Her desire to educate was the defense that Dr. Roxy offered. She said that:

...she made social media videos because she loved teaching and wanted to explain cosmetic surgery to people outside of the medical field.  

Loving teaching, sure. But loving the exposure, the follows, the likes, the customers, errrrr, patients her social media presence attracted. 

Among other things, Dr. Roxy took questions from her audience during her livestreams, which was presumably something of a distraction. 

One of the medical board's gripes with Dr. Roxy was that in 2018 and in 2021, the board had sent her warning letters, cautioning her about her social media work. 

In the second letter, the board secretary recommended Dr. Grawe take remedial education courses about plastic surgery and “professionalism/ethics.”

She did take some classes, but this didn't result in the board-desired outcome. She kept on broadcasting up until a few weeks before her license was suspended.  

I'm not a big fan of cosmetic procedures. On the one hand, sure, it's your life, it's your money, do what you want with it. On the other hand - which is the hand I favor - couldn't a plastic surgeon's talent, skills, education, abilities be put to better use helping people who were in need of more than a tummy tuck or a Brazilian Butt Lift. 

Dr. Roxy's license has been permanently revoked. And my understanding is that, once you've lost your license in one state, you can't just cross the state border and hang a new shingle out. She has the right to appeal, and the revocation may well be overturned. 

But given that there are plenty of areas in the country where there's inadequate healthcare - and, I suspect, there are plenty of them in Ohio - why not just tell Dr. Grawe that she's free to practice family medicine. Or work in an ER. Or a nursing home. Or a hospice. Just not squander her time and talent on liposuction, etc., however lucrative such procedures might be.

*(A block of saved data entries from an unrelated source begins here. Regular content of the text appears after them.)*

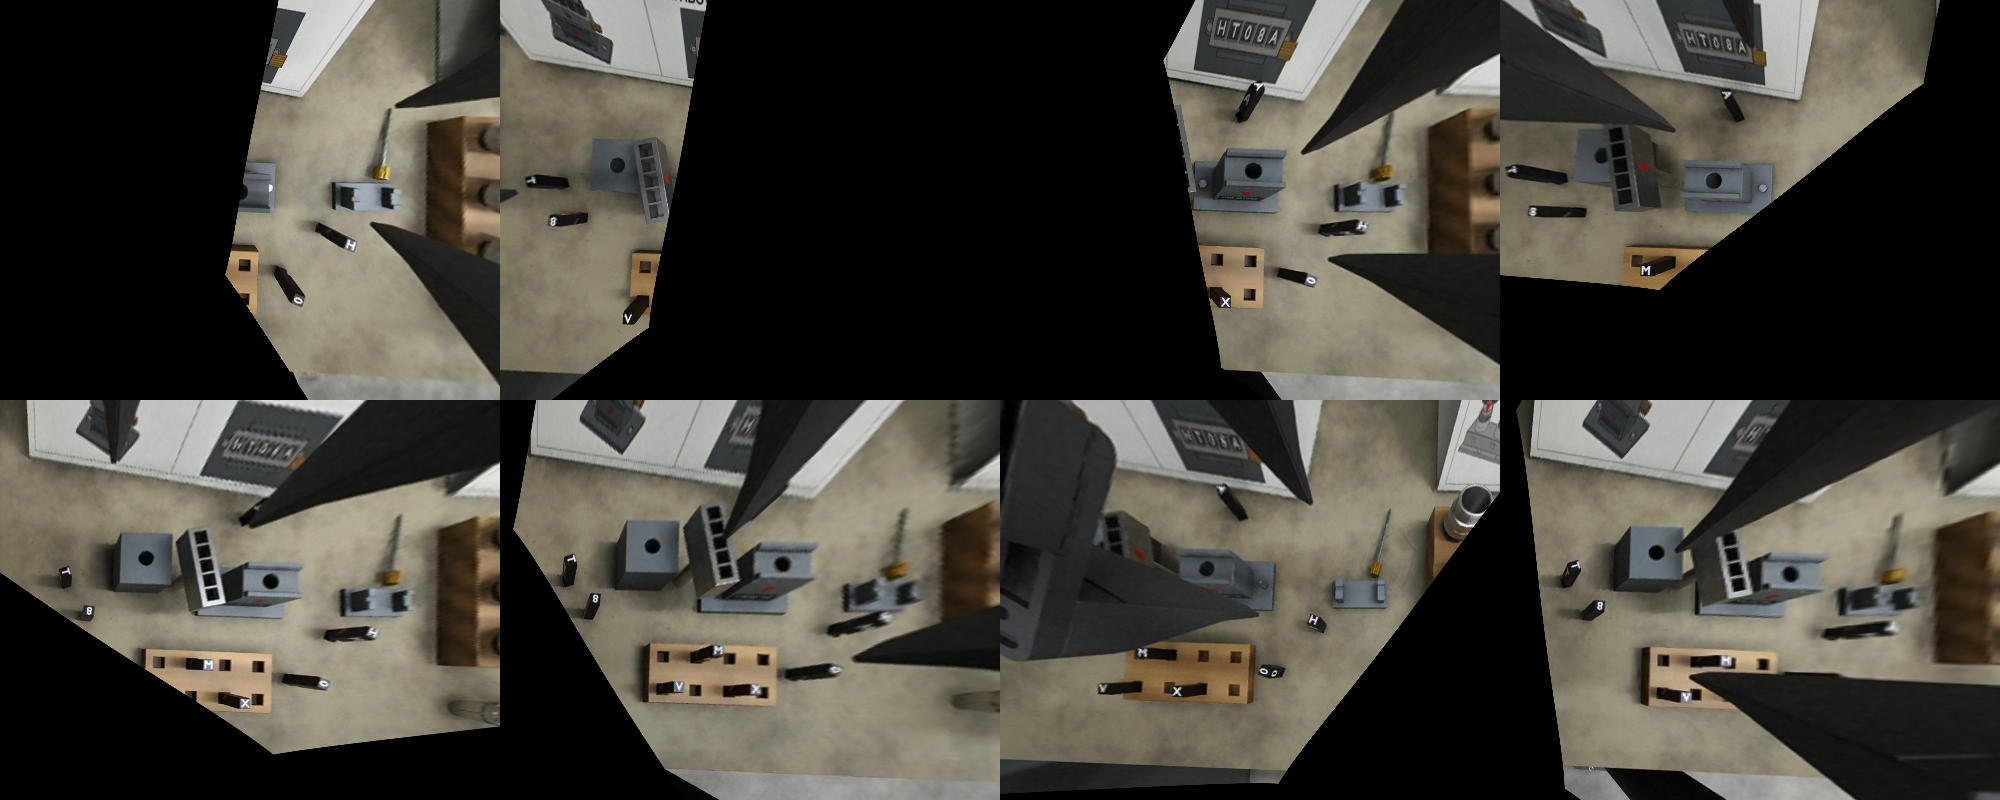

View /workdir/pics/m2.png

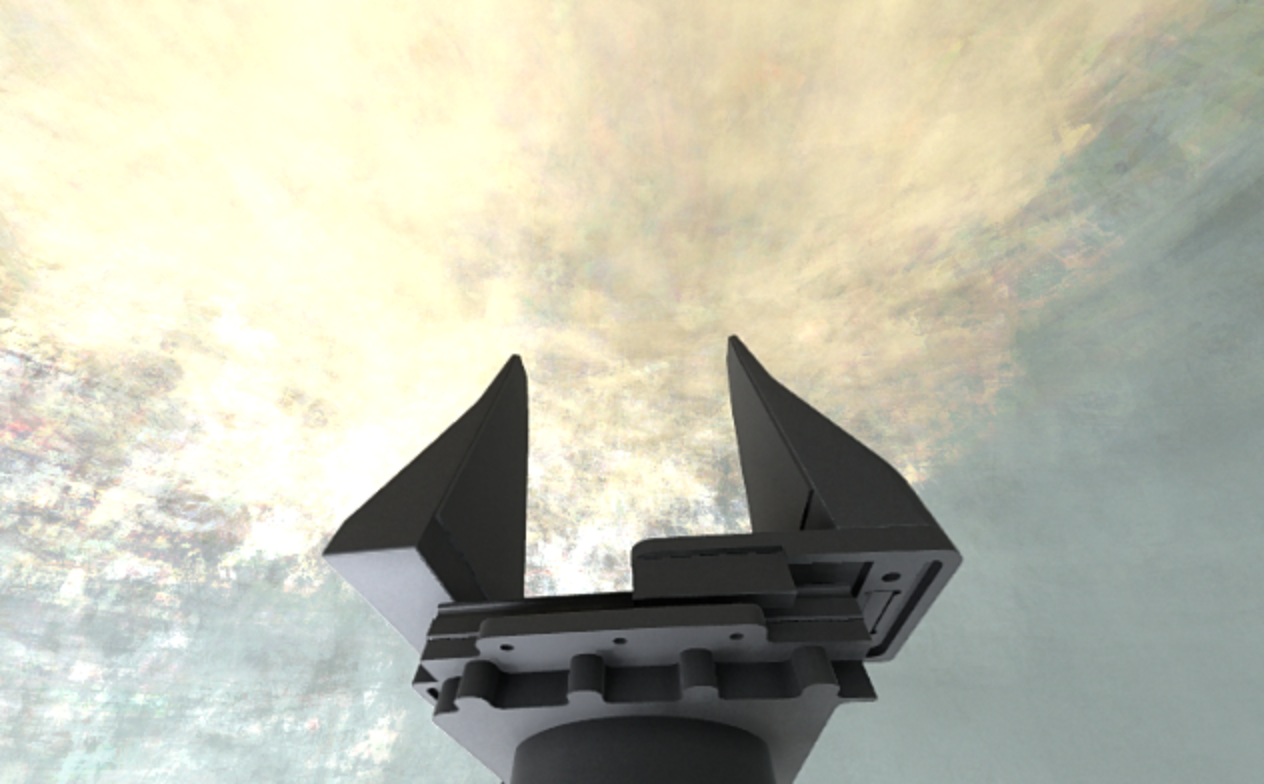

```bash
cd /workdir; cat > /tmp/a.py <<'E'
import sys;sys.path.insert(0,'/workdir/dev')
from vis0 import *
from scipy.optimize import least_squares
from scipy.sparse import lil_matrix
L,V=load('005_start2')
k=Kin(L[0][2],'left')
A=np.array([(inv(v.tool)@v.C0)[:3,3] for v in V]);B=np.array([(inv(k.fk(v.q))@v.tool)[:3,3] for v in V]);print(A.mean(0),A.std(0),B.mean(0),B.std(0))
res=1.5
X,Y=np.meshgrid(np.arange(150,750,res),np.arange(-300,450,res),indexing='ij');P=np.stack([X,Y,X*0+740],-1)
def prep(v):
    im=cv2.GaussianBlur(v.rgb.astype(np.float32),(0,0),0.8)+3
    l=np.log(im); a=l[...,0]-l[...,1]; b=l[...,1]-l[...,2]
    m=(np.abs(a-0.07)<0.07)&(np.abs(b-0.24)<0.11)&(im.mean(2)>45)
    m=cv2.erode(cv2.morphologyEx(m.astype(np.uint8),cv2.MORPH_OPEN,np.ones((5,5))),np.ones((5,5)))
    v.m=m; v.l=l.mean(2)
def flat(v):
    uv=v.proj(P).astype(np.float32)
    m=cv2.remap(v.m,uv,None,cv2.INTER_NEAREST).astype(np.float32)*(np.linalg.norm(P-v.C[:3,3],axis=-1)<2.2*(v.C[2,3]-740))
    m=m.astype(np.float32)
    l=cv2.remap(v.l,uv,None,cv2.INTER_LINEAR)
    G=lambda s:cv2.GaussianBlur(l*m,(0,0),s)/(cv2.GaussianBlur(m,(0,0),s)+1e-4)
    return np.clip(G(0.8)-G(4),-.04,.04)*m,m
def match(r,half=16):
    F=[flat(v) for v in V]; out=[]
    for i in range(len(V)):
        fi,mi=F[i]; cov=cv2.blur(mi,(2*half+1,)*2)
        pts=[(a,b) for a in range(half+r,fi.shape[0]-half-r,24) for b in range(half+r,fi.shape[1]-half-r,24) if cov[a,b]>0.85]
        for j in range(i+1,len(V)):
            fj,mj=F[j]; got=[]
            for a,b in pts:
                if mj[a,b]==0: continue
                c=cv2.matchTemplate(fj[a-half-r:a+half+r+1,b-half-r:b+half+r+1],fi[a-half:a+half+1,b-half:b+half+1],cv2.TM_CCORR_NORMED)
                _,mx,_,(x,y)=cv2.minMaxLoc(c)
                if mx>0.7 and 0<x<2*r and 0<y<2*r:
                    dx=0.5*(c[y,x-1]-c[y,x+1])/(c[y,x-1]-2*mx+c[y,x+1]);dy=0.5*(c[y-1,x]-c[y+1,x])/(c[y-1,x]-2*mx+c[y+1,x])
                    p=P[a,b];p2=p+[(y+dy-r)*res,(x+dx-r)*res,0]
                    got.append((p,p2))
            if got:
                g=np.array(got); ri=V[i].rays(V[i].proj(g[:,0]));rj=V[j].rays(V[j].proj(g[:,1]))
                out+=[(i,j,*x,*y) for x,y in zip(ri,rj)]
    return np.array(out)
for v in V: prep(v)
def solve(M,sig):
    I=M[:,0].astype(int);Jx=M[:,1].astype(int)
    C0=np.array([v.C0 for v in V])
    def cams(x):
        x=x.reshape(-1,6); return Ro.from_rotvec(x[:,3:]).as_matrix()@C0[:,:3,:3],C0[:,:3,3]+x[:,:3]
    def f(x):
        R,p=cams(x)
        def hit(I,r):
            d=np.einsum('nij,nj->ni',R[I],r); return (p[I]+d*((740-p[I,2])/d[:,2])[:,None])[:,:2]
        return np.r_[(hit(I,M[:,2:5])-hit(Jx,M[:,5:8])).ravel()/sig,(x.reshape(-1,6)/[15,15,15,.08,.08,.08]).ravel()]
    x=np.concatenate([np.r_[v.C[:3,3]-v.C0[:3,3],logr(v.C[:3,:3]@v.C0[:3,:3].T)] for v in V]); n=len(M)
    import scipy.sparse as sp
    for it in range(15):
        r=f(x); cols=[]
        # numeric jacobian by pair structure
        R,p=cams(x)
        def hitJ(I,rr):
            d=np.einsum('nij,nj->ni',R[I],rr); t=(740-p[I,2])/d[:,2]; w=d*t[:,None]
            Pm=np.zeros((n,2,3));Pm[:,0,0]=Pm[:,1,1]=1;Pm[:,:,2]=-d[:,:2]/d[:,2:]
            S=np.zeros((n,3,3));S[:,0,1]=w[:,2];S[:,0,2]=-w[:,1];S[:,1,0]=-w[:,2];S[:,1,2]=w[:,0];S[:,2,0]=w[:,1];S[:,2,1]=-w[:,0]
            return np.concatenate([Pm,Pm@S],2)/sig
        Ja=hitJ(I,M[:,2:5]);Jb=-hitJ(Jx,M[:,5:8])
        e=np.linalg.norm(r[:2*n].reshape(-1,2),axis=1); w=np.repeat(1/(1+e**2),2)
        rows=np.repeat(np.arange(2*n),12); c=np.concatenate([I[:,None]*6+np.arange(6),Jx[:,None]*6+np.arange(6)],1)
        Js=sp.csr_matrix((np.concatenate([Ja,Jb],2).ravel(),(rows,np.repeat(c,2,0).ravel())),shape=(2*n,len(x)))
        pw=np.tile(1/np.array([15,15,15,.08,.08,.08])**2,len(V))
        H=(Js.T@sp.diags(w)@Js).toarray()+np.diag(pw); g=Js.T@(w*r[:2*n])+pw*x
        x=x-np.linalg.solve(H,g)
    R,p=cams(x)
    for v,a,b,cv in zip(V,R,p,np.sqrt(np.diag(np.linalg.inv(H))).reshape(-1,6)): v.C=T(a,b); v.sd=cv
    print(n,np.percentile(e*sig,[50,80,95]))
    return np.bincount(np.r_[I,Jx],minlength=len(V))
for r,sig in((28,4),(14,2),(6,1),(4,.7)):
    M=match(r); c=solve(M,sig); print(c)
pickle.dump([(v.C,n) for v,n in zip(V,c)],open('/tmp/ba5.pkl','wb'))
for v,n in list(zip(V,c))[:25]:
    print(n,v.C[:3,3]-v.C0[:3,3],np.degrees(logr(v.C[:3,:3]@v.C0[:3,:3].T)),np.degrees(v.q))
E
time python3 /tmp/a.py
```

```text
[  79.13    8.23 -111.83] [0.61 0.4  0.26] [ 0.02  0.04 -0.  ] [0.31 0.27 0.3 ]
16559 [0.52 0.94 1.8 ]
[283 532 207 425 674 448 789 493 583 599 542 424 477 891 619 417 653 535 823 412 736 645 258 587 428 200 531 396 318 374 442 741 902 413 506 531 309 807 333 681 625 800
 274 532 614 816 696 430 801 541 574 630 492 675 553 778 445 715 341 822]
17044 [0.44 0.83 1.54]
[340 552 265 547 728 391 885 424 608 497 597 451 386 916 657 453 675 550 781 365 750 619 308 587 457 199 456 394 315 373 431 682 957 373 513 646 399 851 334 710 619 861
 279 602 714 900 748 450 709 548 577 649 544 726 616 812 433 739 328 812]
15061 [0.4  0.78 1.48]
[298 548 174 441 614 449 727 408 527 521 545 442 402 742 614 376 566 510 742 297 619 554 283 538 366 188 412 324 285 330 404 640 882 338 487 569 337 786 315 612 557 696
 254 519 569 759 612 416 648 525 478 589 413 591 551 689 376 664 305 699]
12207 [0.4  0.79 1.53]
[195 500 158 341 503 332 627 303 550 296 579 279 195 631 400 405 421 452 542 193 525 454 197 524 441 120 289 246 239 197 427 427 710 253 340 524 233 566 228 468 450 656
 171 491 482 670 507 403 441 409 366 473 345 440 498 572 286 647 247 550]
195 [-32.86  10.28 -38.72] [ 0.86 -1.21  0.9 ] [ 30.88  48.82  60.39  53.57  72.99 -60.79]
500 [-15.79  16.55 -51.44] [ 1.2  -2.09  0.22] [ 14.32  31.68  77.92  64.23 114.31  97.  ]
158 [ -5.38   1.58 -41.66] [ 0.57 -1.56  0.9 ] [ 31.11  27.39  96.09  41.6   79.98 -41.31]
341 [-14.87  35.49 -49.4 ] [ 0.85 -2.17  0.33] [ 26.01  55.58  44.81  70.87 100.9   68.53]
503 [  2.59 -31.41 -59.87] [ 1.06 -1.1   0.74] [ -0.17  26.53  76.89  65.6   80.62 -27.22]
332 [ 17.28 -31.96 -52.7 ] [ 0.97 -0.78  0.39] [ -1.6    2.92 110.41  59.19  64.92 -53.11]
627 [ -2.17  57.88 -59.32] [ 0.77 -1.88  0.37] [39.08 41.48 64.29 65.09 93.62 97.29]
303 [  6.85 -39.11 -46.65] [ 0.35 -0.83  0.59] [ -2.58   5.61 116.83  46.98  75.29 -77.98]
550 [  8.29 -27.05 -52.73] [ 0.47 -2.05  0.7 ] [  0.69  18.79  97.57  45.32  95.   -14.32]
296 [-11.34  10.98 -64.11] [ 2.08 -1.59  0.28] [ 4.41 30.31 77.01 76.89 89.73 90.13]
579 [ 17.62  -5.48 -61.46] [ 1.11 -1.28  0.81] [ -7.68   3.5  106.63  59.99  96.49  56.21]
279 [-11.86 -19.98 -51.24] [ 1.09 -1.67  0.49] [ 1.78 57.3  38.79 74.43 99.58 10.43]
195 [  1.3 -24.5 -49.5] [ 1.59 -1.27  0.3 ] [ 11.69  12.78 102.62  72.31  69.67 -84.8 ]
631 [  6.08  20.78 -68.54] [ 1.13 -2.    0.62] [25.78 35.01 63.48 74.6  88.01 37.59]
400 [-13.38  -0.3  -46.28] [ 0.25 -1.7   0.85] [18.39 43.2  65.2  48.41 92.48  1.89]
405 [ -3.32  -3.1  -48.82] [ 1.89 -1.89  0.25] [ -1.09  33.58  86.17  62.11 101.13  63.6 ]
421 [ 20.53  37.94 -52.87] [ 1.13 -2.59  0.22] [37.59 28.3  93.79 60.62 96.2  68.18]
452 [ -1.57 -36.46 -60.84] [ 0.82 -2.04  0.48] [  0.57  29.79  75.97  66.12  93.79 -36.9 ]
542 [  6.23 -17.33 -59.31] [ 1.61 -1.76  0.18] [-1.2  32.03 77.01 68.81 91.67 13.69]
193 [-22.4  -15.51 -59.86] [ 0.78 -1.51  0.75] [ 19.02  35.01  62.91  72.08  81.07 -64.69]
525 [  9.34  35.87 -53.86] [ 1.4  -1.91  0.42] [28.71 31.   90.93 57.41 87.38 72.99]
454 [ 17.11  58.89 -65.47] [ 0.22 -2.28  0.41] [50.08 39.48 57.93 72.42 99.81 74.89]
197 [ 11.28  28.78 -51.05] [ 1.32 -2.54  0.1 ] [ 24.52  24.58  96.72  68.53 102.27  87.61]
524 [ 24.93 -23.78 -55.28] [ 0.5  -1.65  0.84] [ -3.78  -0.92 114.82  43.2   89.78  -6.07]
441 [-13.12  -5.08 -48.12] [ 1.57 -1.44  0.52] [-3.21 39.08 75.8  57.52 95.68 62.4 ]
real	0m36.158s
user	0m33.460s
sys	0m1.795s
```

No more Dr. Roxy on Tik Tok and Insta, and for a vainglorious doctor, that'd be a loss. But she'd still be a doctor, and, presumably, she became a doctor because she had a desire at some point in her life to help people. 

I'd be happy to give Dr. Grawe a chance. Hopefully, she wouldn't be too far gone around the narcissistic bend to take it.

The motto of her practice was "Let your beauty be magnified and your confidence soar with ROXY plastic surgery."

Maybe Dr. Grawe's got some inner beauty she could magnify yet.